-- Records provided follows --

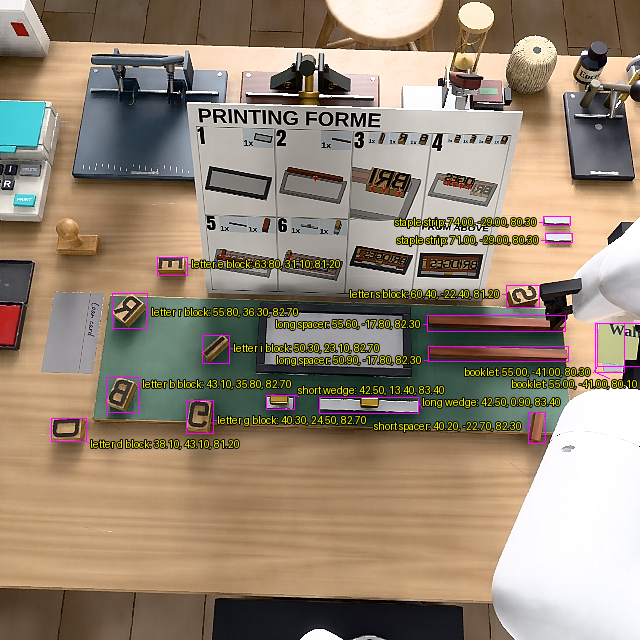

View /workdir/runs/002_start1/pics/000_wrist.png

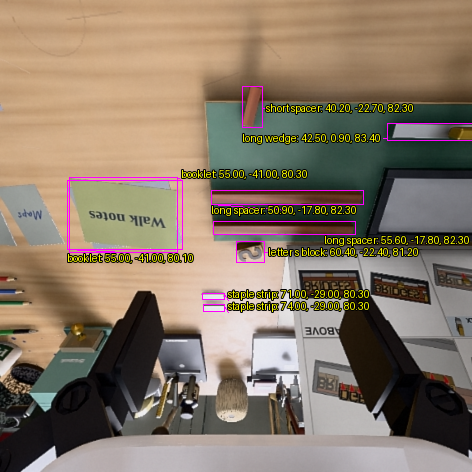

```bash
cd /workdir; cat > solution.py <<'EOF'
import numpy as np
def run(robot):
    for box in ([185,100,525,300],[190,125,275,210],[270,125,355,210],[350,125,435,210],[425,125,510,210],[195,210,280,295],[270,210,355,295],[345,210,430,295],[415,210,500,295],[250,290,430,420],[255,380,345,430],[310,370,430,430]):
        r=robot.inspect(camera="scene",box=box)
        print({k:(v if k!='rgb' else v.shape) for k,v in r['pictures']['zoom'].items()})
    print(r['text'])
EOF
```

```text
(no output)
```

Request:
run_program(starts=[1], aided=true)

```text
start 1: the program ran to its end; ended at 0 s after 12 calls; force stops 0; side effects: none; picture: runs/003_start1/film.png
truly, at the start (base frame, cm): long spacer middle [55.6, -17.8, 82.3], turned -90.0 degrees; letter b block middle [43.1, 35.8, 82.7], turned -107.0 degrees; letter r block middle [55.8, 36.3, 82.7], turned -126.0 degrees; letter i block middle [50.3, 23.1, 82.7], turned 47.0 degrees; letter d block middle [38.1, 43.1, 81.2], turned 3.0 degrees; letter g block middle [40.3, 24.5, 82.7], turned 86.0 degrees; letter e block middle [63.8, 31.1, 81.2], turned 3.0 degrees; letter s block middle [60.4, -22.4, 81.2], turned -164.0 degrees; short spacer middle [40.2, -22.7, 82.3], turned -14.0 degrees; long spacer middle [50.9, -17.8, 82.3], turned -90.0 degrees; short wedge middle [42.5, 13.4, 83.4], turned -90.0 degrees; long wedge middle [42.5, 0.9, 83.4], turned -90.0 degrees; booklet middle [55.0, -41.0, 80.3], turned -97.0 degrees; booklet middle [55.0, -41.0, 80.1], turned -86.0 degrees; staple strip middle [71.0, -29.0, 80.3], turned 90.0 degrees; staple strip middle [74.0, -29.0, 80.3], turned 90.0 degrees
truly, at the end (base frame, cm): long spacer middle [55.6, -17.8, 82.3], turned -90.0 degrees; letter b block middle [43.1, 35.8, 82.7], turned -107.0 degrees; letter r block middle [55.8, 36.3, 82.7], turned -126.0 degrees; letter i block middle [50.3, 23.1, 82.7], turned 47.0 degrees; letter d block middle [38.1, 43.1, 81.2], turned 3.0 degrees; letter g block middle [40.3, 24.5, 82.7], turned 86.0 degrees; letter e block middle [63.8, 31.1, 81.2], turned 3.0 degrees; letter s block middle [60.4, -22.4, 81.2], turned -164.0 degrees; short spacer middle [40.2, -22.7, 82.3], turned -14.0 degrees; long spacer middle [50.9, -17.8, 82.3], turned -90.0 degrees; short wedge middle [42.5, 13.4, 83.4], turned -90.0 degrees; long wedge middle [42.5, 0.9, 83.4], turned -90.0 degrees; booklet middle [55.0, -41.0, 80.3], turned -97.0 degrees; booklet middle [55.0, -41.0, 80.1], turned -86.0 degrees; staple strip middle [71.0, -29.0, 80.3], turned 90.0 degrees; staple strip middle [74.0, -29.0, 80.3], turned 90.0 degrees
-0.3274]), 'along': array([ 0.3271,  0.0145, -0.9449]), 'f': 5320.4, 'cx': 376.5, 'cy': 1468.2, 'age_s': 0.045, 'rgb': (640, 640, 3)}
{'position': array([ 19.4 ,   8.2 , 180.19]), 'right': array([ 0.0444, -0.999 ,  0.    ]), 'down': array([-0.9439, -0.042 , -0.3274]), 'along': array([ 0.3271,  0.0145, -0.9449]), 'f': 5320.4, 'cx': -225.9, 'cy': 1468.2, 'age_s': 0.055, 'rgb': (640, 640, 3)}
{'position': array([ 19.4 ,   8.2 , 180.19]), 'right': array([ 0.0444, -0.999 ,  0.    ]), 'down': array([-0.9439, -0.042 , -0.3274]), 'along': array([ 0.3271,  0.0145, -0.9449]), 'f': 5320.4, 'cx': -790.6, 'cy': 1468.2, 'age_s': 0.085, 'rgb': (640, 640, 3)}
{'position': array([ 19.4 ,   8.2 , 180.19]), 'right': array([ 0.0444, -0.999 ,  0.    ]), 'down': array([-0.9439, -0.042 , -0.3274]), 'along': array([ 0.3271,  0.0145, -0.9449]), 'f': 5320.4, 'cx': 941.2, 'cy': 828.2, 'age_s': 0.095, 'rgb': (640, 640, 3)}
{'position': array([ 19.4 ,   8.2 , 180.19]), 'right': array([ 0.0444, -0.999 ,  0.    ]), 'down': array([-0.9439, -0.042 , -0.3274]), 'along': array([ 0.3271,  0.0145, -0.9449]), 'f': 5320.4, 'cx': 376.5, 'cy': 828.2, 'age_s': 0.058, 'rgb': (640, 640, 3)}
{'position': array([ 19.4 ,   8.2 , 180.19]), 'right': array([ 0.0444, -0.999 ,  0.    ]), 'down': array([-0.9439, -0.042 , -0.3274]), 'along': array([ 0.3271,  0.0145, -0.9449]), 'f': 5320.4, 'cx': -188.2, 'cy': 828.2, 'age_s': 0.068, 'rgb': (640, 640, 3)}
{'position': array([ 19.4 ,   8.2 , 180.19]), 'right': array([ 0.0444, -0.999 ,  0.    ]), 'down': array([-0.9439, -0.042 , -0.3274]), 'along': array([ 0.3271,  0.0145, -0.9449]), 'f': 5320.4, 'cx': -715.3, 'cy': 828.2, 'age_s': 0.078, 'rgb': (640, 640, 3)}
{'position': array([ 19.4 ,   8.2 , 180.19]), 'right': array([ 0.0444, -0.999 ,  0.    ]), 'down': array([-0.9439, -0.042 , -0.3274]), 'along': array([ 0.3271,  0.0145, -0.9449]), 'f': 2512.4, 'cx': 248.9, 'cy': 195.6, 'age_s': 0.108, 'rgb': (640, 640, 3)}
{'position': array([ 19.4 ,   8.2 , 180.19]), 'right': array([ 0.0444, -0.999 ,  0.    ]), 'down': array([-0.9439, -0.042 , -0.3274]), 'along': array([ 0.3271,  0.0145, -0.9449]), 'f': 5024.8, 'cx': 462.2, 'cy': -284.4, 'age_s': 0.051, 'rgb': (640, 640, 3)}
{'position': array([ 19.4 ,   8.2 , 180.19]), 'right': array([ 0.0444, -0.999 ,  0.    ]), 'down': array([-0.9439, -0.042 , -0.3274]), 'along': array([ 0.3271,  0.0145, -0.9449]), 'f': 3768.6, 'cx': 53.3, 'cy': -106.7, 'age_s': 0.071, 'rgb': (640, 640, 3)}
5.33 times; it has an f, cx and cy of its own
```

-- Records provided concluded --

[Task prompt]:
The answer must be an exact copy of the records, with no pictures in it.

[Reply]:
View /workdir/runs/002_start1/pics/000_wrist.png


```bash
cd /workdir; cat > solution.py <<'EOF'
import numpy as np
def run(robot):
    for box in ([185,100,525,300],[190,125,275,210],[270,125,355,210],[350,125,435,210],[425,125,510,210],[195,210,280,295],[270,210,355,295],[345,210,430,295],[415,210,500,295],[250,290,430,420],[255,380,345,430],[310,370,430,430]):
        r=robot.inspect(camera="scene",box=box)
        print({k:(v if k!='rgb' else v.shape) for k,v in r['pictures']['zoom'].items()})
    print(r['text'])
EOF
```

```text
(no output)
```

Request:
run_program(starts=[1], aided=true)

```text
start 1: the program ran to its end; ended at 0 s after 12 calls; force stops 0; side effects: none; picture: runs/003_start1/film.png
truly, at the start (base frame, cm): long spacer middle [55.6, -17.8, 82.3], turned -90.0 degrees; letter b block middle [43.1, 35.8, 82.7], turned -107.0 degrees; letter r block middle [55.8, 36.3, 82.7], turned -126.0 degrees; letter i block middle [50.3, 23.1, 82.7], turned 47.0 degrees; letter d block middle [38.1, 43.1, 81.2], turned 3.0 degrees; letter g block middle [40.3, 24.5, 82.7], turned 86.0 degrees; letter e block middle [63.8, 31.1, 81.2], turned 3.0 degrees; letter s block middle [60.4, -22.4, 81.2], turned -164.0 degrees; short spacer middle [40.2, -22.7, 82.3], turned -14.0 degrees; long spacer middle [50.9, -17.8, 82.3], turned -90.0 degrees; short wedge middle [42.5, 13.4, 83.4], turned -90.0 degrees; long wedge middle [42.5, 0.9, 83.4], turned -90.0 degrees; booklet middle [55.0, -41.0, 80.3], turned -97.0 degrees; booklet middle [55.0, -41.0, 80.1], turned -86.0 degrees; staple strip middle [71.0, -29.0, 80.3], turned 90.0 degrees; staple strip middle [74.0, -29.0, 80.3], turned 90.0 degrees
truly, at the end (base frame, cm): long spacer middle [55.6, -17.8, 82.3], turned -90.0 degrees; letter b block middle [43.1, 35.8, 82.7], turned -107.0 degrees; letter r block middle [55.8, 36.3, 82.7], turned -126.0 degrees; letter i block middle [50.3, 23.1, 82.7], turned 47.0 degrees; letter d block middle [38.1, 43.1, 81.2], turned 3.0 degrees; letter g block middle [40.3, 24.5, 82.7], turned 86.0 degrees; letter e block middle [63.8, 31.1, 81.2], turned 3.0 degrees; letter s block middle [60.4, -22.4, 81.2], turned -164.0 degrees; short spacer middle [40.2, -22.7, 82.3], turned -14.0 degrees; long spacer middle [50.9, -17.8, 82.3], turned -90.0 degrees; short wedge middle [42.5, 13.4, 83.4], turned -90.0 degrees; long wedge middle [42.5, 0.9, 83.4], turned -90.0 degrees; booklet middle [55.0, -41.0, 80.3], turned -97.0 degrees; booklet middle [55.0, -41.0, 80.1], turned -86.0 degrees; staple strip middle [71.0, -29.0, 80.3], turned 90.0 degrees; staple strip middle [74.0, -29.0, 80.3], turned 90.0 degrees
-0.3274]), 'along': array([ 0.3271,  0.0145, -0.9449]), 'f': 5320.4, 'cx': 376.5, 'cy': 1468.2, 'age_s': 0.045, 'rgb': (640, 640, 3)}
{'position': array([ 19.4 ,   8.2 , 180.19]), 'right': array([ 0.0444, -0.999 ,  0.    ]), 'down': array([-0.9439, -0.042 , -0.3274]), 'along': array([ 0.3271,  0.0145, -0.9449]), 'f': 5320.4, 'cx': -225.9, 'cy': 1468.2, 'age_s': 0.055, 'rgb': (640, 640, 3)}
{'position': array([ 19.4 ,   8.2 , 180.19]), 'right': array([ 0.0444, -0.999 ,  0.    ]), 'down': array([-0.9439, -0.042 , -0.3274]), 'along': array([ 0.3271,  0.0145, -0.9449]), 'f': 5320.4, 'cx': -790.6, 'cy': 1468.2, 'age_s': 0.085, 'rgb': (640, 640, 3)}
{'position': array([ 19.4 ,   8.2 , 180.19]), 'right': array([ 0.0444, -0.999 ,  0.    ]), 'down': array([-0.9439, -0.042 , -0.3274]), 'along': array([ 0.3271,  0.0145, -0.9449]), 'f': 5320.4, 'cx': 941.2, 'cy': 828.2, 'age_s': 0.095, 'rgb': (640, 640, 3)}
{'position': array([ 19.4 ,   8.2 , 180.19]), 'right': array([ 0.0444, -0.999 ,  0.    ]), 'down': array([-0.9439, -0.042 , -0.3274]), 'along': array([ 0.3271,  0.0145, -0.9449]), 'f': 5320.4, 'cx': 376.5, 'cy': 828.2, 'age_s': 0.058, 'rgb': (640, 640, 3)}
{'position': array([ 19.4 ,   8.2 , 180.19]), 'right': array([ 0.0444, -0.999 ,  0.    ]), 'down': array([-0.9439, -0.042 , -0.3274]), 'along': array([ 0.3271,  0.0145, -0.9449]), 'f': 5320.4, 'cx': -188.2, 'cy': 828.2, 'age_s': 0.068, 'rgb': (640, 640, 3)}
{'position': array([ 19.4 ,   8.2 , 180.19]), 'right': array([ 0.0444, -0.999 ,  0.    ]), 'down': array([-0.9439, -0.042 , -0.3274]), 'along': array([ 0.3271,  0.0145, -0.9449]), 'f': 5320.4, 'cx': -715.3, 'cy': 828.2, 'age_s': 0.078, 'rgb': (640, 640, 3)}
{'position': array([ 19.4 ,   8.2 , 180.19]), 'right': array([ 0.0444, -0.999 ,  0.    ]), 'down': array([-0.9439, -0.042 , -0.3274]), 'along': array([ 0.3271,  0.0145, -0.9449]), 'f': 2512.4, 'cx': 248.9, 'cy': 195.6, 'age_s': 0.108, 'rgb': (640, 640, 3)}
{'position': array([ 19.4 ,   8.2 , 180.19]), 'right': array([ 0.0444, -0.999 ,  0.    ]), 'down': array([-0.9439, -0.042 , -0.3274]), 'along': array([ 0.3271,  0.0145, -0.9449]), 'f': 5024.8, 'cx': 462.2, 'cy': -284.4, 'age_s': 0.051, 'rgb': (640, 640, 3)}
{'position': array([ 19.4 ,   8.2 , 180.19]), 'right': array([ 0.0444, -0.999 ,  0.    ]), 'down': array([-0.9439, -0.042 , -0.3274]), 'along': array([ 0.3271,  0.0145, -0.9449]), 'f': 3768.6, 'cx': 53.3, 'cy': -106.7, 'age_s': 0.071, 'rgb': (640, 640, 3)}
5.33 times; it has an f, cx and cy of its own
```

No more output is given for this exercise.